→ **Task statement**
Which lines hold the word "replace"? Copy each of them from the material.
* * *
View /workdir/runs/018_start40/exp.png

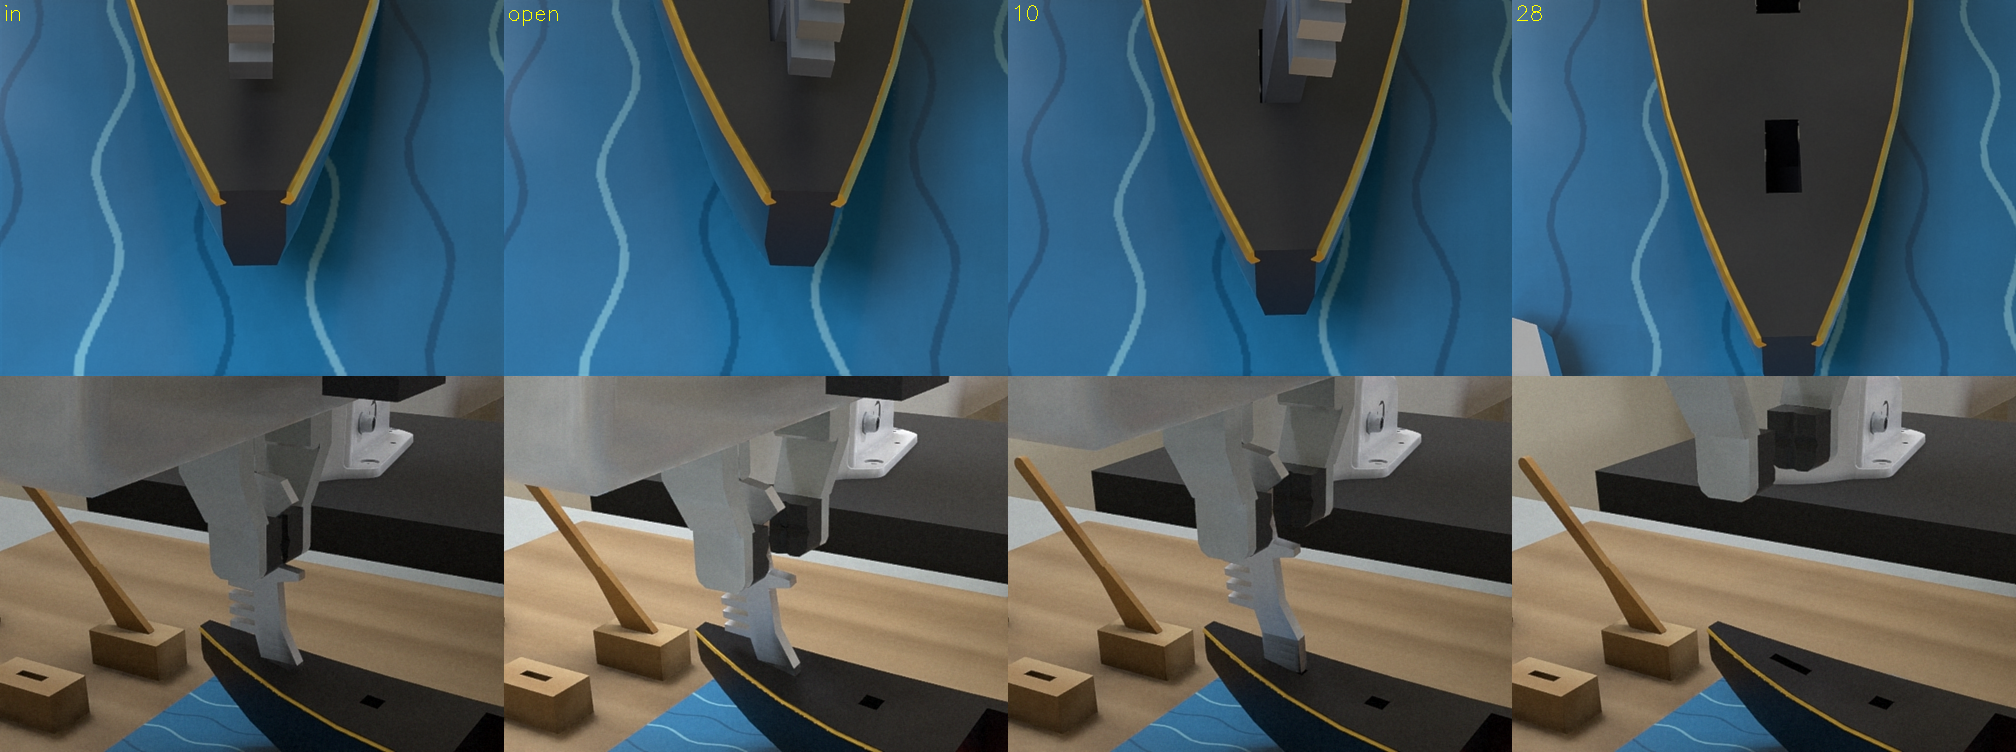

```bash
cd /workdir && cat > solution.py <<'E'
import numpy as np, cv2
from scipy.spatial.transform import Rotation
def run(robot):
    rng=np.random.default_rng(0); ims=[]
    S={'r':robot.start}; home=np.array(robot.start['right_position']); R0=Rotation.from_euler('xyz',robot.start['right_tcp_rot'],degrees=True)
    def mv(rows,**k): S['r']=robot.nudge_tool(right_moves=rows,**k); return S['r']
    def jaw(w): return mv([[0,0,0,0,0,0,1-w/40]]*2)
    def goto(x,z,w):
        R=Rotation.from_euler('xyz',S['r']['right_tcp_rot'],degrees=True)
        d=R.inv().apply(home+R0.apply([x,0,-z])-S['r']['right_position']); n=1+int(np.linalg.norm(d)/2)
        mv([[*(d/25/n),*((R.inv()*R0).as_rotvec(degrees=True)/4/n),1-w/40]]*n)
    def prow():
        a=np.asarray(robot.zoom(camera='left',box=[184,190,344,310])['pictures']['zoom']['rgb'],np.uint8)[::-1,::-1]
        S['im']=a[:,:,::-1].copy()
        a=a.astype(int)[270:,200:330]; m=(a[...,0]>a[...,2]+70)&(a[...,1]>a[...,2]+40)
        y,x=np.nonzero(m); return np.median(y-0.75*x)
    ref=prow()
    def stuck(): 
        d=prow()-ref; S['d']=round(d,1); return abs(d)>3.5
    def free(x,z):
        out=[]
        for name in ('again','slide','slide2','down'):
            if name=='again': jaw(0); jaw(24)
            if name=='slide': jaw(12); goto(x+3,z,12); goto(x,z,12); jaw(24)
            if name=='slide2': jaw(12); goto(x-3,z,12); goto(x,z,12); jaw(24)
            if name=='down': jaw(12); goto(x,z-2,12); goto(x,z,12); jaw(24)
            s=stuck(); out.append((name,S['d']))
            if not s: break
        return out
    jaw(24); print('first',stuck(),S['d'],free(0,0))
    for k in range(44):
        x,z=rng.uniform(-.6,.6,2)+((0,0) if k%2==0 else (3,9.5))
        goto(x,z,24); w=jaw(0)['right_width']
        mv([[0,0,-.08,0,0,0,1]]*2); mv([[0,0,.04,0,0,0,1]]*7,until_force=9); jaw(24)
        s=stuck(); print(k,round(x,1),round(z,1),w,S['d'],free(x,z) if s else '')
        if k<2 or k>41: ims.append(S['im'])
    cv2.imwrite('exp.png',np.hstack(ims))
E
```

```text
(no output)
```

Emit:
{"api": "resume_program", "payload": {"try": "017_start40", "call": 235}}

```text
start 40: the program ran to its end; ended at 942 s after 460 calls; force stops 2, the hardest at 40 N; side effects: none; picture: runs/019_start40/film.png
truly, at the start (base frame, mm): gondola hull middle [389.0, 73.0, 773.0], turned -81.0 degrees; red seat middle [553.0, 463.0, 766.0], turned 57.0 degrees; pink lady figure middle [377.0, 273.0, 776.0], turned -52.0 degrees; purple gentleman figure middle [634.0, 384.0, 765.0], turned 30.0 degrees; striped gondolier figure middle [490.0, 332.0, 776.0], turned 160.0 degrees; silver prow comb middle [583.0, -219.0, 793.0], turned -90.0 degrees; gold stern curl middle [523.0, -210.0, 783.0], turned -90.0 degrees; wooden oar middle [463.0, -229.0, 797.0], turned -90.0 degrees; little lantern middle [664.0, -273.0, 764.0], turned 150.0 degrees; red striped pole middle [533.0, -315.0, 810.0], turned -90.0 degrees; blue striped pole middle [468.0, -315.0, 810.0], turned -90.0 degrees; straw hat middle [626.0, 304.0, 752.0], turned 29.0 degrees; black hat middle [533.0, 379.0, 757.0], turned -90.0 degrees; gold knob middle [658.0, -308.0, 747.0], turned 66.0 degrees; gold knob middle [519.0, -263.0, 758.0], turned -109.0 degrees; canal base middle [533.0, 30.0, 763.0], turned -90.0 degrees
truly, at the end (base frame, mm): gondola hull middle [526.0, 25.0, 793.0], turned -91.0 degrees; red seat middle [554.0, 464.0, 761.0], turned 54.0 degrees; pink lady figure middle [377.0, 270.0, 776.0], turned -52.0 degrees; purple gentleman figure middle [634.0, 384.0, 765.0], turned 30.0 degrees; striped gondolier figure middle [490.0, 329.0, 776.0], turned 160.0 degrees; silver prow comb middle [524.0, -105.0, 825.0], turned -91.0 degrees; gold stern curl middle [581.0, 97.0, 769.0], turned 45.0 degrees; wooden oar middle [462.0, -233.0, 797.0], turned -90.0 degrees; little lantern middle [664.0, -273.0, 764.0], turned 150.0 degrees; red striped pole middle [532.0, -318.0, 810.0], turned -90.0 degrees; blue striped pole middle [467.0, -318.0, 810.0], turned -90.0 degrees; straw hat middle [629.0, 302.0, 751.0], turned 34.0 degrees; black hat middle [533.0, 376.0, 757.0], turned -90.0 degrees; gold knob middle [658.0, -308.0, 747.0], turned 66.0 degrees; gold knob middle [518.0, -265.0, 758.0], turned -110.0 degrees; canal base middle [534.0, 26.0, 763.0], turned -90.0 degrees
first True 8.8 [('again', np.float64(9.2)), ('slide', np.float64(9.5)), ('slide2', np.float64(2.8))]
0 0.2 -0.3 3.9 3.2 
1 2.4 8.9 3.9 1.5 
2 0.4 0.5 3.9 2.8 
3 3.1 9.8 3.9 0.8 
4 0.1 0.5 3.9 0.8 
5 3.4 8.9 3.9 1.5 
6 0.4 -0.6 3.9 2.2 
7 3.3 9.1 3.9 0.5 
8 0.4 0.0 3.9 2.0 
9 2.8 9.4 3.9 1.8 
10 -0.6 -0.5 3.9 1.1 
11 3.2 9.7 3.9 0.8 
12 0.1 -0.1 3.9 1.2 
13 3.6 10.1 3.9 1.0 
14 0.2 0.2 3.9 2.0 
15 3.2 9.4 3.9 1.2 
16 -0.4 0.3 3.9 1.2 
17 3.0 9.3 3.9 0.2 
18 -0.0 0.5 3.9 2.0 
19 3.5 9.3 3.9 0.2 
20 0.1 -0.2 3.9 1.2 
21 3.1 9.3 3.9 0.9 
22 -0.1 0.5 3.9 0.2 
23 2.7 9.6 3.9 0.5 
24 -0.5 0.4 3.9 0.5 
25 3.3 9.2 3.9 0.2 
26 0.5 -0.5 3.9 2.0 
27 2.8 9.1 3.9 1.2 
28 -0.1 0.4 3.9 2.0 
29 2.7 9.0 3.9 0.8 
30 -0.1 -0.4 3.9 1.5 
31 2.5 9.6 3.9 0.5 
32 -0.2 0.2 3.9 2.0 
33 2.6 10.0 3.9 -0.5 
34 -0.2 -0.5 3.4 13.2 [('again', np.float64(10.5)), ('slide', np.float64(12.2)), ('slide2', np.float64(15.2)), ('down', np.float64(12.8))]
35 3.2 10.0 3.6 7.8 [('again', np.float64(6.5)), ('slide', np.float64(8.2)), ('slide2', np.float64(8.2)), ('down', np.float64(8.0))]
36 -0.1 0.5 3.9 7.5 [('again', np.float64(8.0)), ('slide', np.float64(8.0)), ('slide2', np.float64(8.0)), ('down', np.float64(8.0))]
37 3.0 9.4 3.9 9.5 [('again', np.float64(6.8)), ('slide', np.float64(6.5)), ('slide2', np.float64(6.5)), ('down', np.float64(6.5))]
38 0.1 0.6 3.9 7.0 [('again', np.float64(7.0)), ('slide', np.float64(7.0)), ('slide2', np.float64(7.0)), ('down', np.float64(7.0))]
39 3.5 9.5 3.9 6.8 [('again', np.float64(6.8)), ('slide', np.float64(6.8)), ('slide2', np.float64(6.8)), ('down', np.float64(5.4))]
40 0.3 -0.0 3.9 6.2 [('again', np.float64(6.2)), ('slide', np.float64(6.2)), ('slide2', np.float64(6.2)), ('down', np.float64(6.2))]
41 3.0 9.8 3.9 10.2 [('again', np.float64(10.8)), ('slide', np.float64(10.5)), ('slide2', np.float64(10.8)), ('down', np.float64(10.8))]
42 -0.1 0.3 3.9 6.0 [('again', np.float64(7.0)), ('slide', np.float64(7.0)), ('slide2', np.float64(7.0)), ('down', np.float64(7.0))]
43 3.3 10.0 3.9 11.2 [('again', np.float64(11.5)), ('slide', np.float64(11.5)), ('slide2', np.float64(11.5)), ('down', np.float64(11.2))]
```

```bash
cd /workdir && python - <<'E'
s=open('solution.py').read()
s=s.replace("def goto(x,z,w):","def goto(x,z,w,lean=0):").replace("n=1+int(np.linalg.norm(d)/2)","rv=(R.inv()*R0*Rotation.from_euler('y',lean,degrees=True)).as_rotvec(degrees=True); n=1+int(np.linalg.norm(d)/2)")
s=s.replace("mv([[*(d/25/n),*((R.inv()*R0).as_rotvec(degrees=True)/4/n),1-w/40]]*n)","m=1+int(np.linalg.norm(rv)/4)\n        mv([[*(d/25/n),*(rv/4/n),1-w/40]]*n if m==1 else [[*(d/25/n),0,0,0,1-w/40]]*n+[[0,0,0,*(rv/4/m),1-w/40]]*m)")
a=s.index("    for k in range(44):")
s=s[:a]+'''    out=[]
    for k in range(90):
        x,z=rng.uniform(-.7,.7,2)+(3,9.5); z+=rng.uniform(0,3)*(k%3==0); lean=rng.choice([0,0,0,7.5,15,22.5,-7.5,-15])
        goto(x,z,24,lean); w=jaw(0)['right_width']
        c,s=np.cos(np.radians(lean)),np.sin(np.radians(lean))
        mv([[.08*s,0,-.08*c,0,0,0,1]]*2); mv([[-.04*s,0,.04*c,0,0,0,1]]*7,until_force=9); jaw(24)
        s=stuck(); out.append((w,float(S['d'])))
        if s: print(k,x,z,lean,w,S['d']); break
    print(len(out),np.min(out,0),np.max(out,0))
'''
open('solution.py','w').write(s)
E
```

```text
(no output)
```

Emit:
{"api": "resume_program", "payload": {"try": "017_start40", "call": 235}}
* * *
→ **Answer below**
s=s.replace("def goto(x,z,w):","def goto(x,z,w,lean=0):").replace("n=1+int(np.linalg.norm(d)/2)","rv=(R.inv()*R0*Rotation.from_euler('y',lean,degrees=True)).as_rotvec(degrees=True); n=1+int(np.linalg.norm(d)/2)")
s=s.replace("mv([[*(d/25/n),*((R.inv()*R0).as_rotvec(degrees=True)/4/n),1-w/40]]*n)","m=1+int(np.linalg.norm(rv)/4)\n        mv([[*(d/25/n),*(rv/4/n),1-w/40]]*n if m==1 else [[*(d/25/n),0,0,0,1-w/40]]*n+[[0,0,0,*(rv/4/m),1-w/40]]*m)")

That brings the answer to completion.